Date: 2006-01-09 03:44 am (UTC)
From: [identity profile] wenelda.livejournal.com
*shudders* i can't stand shakespeare. i'm getting away with not taking a shakespeare class and i can't say i'm sorry about it. but i had to take chaucer, and reading middle english for an entire semester was a challenge. still, i'd rather take a hundred chaucer classes than have to read othello again. or worse, romeo and juliet. *shudders again* therapy... i need therapy!

Date: 2006-01-09 05:47 am (UTC)
From: [identity profile] icarusancalion.livejournal.com
People are still shocked that I loathe Joyce, so I think I can give Shakespeare-haters room.

I do believe that Shakespeare should be performed first before you ever study it. It's a lot more fun that way, because you start to understand the puns and the plays on word and the off-colour comments as you say them -- without having to dust off the books and be tested on finding them. And nothing livens up a class than a good sword fight.

Also, always study the comedies first. Muuuuch more fun.

Icarus

Date: 2006-01-09 04:49 am (UTC)
From: [identity profile] miladyhawke.livejournal.com
You should try reading Shakespeare's sonnets from the perspective that the first 130 or so of them are written to a barely legal young man he was buggering, or attempting to ;) Especially the three "Will" sonnets. So slashy, LoL.

Date: 2006-01-09 05:54 am (UTC)
From: [identity profile] icarusancalion.livejournal.com
Oh great idea. I find the Sonnets to be beautifully crafted and so pretentious, but yes, slashy sonnets? I can dig it.

Icarus

Date: 2006-01-09 04:21 pm (UTC)
From: [personal profile] cheshyre
Not one of the slashy ones, but if it'll help you get in the mood, I've got an audio of Alan Rickman reading Sonnet 130 ("My mistress' eyes are nothing like the sun...")

Date: 2006-01-09 06:25 am (UTC)
From: [identity profile] cyanei.livejournal.com
We did Othello this year, and I thought it was weak as far as Shakespeare goes. Othello is the most annoying character ever. I liked Cassio, though. And Roderigo.

Romeo cracks me up, too. I've played him... twice? Three times? I can't even remember how many times I've been in Romeo & Juliet! *L* I've also played Mercutio, Tybalt, Abraham, and (of course) Juliet. It's my favourite Shakespearian play to be in.

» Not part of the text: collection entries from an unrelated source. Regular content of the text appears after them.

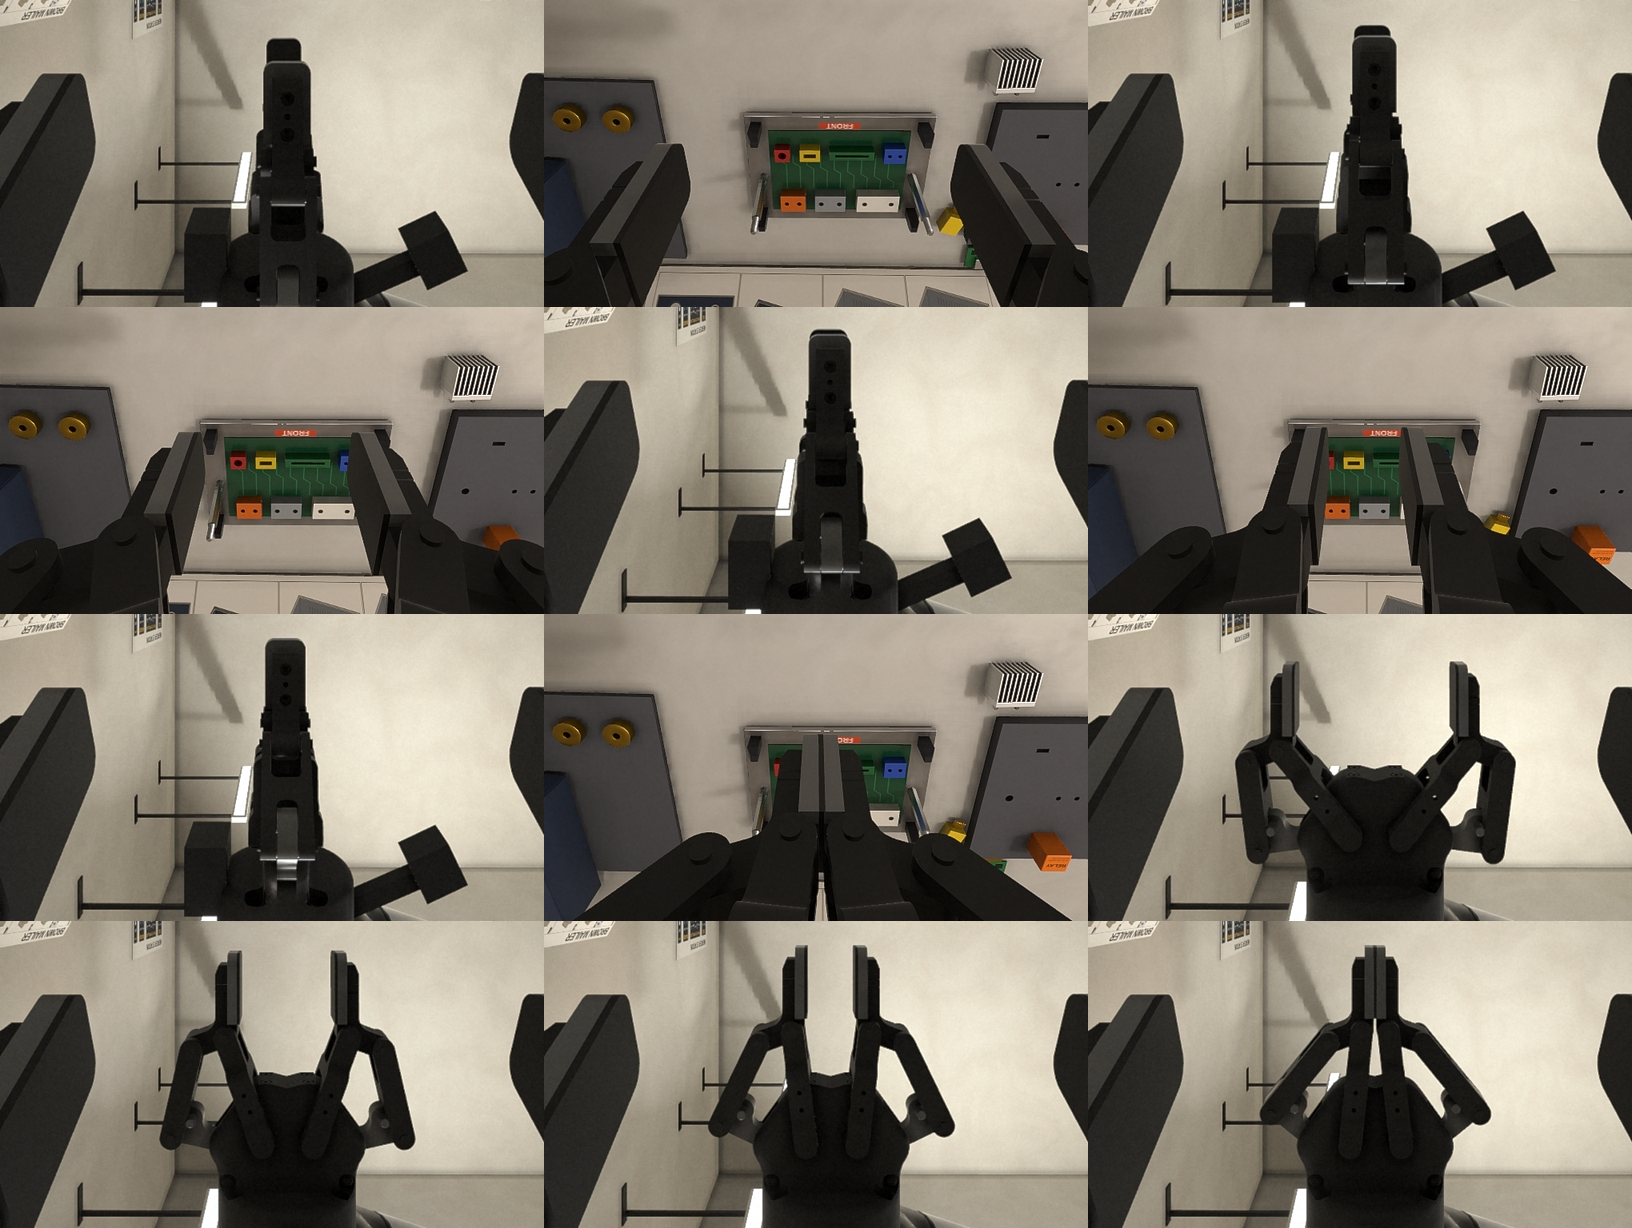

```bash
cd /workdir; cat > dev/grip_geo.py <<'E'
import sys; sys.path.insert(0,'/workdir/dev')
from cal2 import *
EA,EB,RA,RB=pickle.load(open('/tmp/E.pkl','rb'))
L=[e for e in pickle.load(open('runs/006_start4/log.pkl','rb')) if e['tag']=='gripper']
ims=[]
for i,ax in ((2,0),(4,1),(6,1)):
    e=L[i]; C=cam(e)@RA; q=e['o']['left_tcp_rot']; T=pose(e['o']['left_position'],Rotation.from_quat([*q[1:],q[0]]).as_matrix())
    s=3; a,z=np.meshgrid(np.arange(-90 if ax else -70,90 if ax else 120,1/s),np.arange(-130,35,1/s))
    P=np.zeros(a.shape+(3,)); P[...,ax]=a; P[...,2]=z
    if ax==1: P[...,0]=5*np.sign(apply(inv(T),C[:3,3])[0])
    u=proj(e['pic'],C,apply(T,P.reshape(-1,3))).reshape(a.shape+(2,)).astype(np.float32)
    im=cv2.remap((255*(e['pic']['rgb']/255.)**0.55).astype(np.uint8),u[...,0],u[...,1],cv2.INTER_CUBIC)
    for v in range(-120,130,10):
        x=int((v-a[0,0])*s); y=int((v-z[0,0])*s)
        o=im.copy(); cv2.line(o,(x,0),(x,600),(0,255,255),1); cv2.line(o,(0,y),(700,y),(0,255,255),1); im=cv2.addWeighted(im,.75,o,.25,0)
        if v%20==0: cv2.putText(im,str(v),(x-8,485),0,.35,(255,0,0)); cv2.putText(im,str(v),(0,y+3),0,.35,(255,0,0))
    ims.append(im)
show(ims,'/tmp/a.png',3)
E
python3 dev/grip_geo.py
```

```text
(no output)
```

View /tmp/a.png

Date: 2006-01-09 08:13 am (UTC)
From: [identity profile] icarusancalion.livejournal.com
I got typecast. I did a blow-the-walls-off bitchy and Indignant Adriana from The Comedy of Errors (yes, I know, not his best, but it suited our slapstick-loving crew) and ever after I found myself saddled with pissy roles as domineering women.

But it was such fun to throw a chair across the stage at Dromio, it truly was. :D

Icarus

Date: 2006-01-09 08:22 am (UTC)
From: [identity profile] cyanei.livejournal.com
Our troupe was small, so I got the roles I asked for, mostly. Well, except when I played Ophelia, but that was a rare instance of gender-casting. I don't really like playing women, particularly in tragedies, but I auditioned for Juliet once because the only guy up for Romeo was hot.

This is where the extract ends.